Schriftgröße: kleiner / normal / größer
11.02.2010

Else Lasker-Schüler (*11.2.1869-† 22.1.1945)

Else Lasker-Schüler  (* 11.2.1869 Elberfeld, † 22.1.1945 Jerusalem), Dichterin, stammte aus einer jüdischen Bürgerfamilie und heiratete nach dem Scheitern ihrer ersten Ehe den Expressionisten Herwarth Walden, durch den sie mit allen führenden Dichtem des Expressionismus in Beziehung kam. Besonders Peter Hille, Theodor Däubler, Franz Marc, Georg Trakl, Gottfried Benn, Franz Werfel, René Schickele und Karl Kraus haben auf ihr Leben und ihre Dichtung entscheidenden Einfluss ausgeübt.
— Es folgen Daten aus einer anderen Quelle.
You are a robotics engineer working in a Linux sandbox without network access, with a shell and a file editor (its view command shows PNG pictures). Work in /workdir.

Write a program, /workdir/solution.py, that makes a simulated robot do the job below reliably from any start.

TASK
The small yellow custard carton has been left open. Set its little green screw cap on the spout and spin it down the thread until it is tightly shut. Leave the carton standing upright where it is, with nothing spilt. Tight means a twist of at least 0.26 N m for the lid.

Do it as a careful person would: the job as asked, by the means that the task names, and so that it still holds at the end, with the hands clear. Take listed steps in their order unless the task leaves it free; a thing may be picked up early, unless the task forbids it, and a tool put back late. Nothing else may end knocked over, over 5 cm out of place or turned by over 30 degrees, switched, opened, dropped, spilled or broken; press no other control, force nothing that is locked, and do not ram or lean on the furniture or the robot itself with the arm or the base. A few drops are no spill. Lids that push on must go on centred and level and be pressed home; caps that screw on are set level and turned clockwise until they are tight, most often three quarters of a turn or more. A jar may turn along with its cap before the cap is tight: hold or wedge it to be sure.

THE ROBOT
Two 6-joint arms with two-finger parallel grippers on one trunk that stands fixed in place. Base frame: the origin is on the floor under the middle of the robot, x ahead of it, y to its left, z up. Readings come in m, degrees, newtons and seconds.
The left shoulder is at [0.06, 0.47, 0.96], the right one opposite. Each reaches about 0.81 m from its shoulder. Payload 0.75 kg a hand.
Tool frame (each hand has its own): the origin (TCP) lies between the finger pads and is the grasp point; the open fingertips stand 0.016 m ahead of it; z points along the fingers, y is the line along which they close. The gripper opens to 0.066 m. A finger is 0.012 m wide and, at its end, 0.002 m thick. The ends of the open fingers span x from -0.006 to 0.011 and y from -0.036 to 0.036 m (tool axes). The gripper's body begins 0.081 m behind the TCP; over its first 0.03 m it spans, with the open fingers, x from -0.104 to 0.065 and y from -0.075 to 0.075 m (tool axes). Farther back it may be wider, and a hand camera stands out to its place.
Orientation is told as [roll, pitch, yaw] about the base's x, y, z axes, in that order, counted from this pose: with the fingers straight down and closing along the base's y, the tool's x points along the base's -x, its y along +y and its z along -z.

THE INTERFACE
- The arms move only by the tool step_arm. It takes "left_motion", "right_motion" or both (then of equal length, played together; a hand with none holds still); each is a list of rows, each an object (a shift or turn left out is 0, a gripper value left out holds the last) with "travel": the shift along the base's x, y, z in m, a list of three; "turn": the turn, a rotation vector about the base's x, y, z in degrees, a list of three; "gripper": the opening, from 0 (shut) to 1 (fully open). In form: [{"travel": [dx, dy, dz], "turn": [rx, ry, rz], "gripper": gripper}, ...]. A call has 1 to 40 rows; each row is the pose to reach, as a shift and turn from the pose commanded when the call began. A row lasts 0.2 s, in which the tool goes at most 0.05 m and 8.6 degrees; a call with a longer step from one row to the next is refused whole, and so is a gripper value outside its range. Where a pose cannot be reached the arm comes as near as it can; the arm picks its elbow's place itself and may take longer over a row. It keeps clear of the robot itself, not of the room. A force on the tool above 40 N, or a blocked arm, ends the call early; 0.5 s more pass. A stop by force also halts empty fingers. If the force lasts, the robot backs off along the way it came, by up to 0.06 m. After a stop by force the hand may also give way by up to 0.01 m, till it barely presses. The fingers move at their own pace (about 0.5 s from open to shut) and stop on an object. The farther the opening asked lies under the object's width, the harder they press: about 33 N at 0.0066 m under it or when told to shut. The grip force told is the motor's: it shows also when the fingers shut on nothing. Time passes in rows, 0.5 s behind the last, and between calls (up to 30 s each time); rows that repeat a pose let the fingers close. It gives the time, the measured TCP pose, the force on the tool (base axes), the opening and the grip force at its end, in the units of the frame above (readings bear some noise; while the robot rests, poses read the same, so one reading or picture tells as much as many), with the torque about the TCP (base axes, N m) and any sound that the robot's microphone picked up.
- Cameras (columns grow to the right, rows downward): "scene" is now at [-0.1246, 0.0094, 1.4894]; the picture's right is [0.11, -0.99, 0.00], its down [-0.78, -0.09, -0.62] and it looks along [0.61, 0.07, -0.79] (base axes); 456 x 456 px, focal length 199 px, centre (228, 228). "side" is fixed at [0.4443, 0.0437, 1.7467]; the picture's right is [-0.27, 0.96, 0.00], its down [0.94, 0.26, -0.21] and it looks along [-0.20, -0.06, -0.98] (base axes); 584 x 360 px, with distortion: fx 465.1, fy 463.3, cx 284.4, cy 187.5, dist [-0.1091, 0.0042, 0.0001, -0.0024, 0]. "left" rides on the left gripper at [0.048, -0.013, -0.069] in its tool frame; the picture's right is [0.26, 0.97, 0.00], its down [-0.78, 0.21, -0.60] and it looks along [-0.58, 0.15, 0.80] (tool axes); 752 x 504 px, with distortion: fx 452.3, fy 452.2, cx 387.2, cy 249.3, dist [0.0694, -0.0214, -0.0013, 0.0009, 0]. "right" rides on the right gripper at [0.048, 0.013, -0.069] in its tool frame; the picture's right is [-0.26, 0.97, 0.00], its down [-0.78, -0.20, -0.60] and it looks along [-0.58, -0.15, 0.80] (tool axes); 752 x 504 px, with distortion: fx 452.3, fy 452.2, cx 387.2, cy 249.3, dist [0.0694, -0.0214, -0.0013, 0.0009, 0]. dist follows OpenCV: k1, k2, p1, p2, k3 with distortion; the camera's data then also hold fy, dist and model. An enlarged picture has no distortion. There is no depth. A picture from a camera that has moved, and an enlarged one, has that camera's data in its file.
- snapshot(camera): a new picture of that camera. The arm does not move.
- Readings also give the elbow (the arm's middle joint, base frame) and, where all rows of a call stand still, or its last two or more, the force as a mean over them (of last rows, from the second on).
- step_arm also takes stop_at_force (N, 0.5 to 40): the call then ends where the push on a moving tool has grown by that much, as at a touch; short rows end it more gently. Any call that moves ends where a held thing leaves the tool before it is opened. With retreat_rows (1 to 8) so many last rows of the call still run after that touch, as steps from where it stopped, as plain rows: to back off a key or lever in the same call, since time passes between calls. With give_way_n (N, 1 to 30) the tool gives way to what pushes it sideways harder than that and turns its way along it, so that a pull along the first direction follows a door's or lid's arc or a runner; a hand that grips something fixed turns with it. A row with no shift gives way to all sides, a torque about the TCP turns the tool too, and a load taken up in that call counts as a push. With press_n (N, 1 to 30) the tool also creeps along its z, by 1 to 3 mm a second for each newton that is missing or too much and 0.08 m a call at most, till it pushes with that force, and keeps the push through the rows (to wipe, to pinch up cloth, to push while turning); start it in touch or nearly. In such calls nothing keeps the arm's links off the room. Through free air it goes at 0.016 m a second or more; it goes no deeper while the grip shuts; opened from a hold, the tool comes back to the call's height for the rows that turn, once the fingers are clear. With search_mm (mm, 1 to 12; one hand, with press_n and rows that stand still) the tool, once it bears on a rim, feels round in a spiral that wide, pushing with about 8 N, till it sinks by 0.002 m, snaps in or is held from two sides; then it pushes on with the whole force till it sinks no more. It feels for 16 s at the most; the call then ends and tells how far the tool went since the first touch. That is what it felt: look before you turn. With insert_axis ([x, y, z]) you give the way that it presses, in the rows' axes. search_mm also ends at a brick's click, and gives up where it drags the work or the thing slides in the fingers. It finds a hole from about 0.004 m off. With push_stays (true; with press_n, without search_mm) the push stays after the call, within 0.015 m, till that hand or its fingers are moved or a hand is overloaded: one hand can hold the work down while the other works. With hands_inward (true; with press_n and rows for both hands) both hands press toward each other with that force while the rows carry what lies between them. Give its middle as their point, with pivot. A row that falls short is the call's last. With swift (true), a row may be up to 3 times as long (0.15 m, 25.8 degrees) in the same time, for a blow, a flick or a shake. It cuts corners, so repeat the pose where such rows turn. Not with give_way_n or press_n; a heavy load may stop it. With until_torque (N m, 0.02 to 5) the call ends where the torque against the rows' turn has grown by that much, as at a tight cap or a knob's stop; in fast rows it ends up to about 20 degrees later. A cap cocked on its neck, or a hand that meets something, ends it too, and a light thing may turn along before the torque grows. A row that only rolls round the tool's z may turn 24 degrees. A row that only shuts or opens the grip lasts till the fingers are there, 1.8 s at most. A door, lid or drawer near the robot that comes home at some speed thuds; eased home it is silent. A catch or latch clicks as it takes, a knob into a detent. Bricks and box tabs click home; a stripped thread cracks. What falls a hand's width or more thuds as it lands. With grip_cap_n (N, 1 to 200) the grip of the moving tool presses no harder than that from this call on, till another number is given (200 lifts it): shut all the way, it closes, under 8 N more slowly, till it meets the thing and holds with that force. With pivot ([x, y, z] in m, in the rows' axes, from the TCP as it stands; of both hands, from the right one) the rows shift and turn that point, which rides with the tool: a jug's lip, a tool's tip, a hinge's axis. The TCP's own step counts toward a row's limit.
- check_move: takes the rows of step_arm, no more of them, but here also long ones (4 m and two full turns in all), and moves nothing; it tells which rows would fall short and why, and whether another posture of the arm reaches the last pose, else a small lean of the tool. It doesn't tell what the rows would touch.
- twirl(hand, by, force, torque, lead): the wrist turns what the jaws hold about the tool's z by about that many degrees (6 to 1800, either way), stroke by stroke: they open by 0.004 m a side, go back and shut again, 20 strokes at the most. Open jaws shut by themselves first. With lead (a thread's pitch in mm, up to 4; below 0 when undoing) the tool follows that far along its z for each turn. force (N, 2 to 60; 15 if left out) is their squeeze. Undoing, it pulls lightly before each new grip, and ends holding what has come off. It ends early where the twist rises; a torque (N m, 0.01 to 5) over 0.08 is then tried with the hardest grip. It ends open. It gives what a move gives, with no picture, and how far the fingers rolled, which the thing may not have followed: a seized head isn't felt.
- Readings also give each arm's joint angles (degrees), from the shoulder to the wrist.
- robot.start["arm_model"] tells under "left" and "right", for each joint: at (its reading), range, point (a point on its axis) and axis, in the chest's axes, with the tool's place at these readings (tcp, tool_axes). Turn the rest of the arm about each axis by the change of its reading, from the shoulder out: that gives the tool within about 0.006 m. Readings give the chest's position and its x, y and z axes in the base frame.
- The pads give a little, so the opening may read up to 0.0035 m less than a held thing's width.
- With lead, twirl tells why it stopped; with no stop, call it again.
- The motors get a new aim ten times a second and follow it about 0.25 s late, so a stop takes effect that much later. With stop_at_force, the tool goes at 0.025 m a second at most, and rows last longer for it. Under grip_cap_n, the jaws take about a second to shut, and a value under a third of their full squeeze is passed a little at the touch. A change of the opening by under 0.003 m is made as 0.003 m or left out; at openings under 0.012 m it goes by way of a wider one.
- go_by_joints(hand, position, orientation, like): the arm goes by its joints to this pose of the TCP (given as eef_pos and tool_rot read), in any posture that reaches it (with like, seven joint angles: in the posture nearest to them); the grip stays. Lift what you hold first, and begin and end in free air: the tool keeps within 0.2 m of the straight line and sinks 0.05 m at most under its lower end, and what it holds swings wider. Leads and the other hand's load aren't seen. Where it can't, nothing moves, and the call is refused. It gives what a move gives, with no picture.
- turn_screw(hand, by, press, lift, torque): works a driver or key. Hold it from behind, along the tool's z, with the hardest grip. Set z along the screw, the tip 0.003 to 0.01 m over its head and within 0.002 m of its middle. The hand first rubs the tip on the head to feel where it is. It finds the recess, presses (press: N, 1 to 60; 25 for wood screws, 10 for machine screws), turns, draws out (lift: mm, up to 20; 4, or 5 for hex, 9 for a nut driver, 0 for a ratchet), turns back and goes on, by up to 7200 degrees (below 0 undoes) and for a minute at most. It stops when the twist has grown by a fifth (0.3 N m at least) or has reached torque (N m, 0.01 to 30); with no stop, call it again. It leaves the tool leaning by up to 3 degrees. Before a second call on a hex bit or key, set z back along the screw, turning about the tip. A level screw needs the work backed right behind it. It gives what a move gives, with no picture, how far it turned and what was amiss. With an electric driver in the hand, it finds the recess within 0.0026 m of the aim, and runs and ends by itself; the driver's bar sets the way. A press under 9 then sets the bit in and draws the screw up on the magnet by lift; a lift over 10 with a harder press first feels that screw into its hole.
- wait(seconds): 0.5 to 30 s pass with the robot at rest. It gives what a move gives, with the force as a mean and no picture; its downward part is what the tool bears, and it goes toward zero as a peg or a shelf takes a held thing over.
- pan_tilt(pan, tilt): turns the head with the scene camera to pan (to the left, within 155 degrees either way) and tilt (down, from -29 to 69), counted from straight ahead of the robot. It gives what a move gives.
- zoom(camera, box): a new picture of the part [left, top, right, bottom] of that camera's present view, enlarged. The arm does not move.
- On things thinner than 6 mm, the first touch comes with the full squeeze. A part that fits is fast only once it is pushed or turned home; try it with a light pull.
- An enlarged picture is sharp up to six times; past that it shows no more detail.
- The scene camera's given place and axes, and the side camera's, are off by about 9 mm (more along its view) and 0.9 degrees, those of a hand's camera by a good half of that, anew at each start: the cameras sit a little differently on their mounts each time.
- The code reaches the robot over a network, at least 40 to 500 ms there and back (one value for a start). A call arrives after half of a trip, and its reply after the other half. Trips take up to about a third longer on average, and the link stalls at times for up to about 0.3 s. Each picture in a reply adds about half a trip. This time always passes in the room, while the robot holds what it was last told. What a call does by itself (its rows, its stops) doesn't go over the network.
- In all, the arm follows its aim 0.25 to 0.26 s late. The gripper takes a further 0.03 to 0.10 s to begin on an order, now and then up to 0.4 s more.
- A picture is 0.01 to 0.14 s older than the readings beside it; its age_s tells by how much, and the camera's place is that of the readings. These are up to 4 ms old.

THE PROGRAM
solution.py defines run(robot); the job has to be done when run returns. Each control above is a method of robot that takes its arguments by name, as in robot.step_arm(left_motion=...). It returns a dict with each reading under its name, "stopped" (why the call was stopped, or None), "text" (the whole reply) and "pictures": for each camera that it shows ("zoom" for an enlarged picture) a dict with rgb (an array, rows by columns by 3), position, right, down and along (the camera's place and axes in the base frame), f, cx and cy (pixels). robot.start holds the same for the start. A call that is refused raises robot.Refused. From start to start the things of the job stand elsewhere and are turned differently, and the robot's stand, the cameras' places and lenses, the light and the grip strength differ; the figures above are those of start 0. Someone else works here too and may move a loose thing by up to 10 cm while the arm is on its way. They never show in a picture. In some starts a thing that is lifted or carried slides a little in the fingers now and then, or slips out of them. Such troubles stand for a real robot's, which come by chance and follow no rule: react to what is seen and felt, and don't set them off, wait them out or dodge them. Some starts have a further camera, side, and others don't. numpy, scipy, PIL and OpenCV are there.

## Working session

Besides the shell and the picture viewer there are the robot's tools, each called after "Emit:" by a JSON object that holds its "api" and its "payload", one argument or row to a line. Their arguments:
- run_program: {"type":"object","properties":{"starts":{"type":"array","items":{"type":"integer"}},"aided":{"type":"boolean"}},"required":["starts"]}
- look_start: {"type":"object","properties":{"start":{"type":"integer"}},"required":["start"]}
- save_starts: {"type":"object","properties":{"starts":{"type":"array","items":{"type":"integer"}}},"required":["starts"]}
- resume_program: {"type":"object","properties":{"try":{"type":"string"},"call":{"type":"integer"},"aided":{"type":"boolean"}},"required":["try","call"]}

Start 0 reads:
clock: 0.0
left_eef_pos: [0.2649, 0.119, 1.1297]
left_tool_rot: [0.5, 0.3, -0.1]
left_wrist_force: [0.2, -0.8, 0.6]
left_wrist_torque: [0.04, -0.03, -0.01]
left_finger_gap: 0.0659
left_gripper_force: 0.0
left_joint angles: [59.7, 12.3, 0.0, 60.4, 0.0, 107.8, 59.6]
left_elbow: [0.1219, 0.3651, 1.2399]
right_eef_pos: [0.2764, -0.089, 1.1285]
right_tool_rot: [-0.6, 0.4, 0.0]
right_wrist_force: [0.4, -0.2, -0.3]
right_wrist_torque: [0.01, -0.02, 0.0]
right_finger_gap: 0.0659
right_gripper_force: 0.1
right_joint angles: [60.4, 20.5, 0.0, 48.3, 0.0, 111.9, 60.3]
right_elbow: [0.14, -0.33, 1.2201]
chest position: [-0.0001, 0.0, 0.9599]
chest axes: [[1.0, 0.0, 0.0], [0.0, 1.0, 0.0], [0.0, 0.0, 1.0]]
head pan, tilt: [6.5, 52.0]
Else Lasker-Schüler ist zu den bedeutendsten literarischen Kräften des 20. Jahrhunderts zu zählen. 1933 musste sie aus Deutschland fliehen und starb 1945 völlig vereinsamt und verarmt.

Ihr literarisches Werk ist typisch für die Jahrhundertwende zwischen Neuromantik und Expressionismus, Impressionismus und Psychologismus. Wohl hat die Lyrik Gottfried Benns auf ihr Schaffen den nachhaltigsten Einfluss gehabt. Aus der Fülle berühmter Dichtungen, die anfänglich noch lebensfroh das Dasein bejahen bis sie später immer stärker unter dem Druck der Zeitereignisse in düstere Resignation münden, müssen die Gedichte "Styx" (1902), "Mein Wunder" (1911) "Hebräische Balladen" (1913), "Theben" (1923) und "Mein blaues Klavier" (1943) hervorgehoben werden: Ihr Roman "Mein Herz" (1912) ist ein Zeugnis für den frühen Expressionismus, der sonst eigentlich keine Romane hervorgebracht hat. Mit dem Schauspiel "Die Wupper" (1909) begründete sie das expressionistische Theater und wirkt mit diesem Werk auf das Theaterschaffen bis in unsere Tage. Ihre Erzählung "Der Prinz von Theben" (1914) und die zahlreichen theoretische Schriften sind nicht nur bedeutende Zeitdokumente, sondern auch künstlerische Leistungen von höchster Qualität.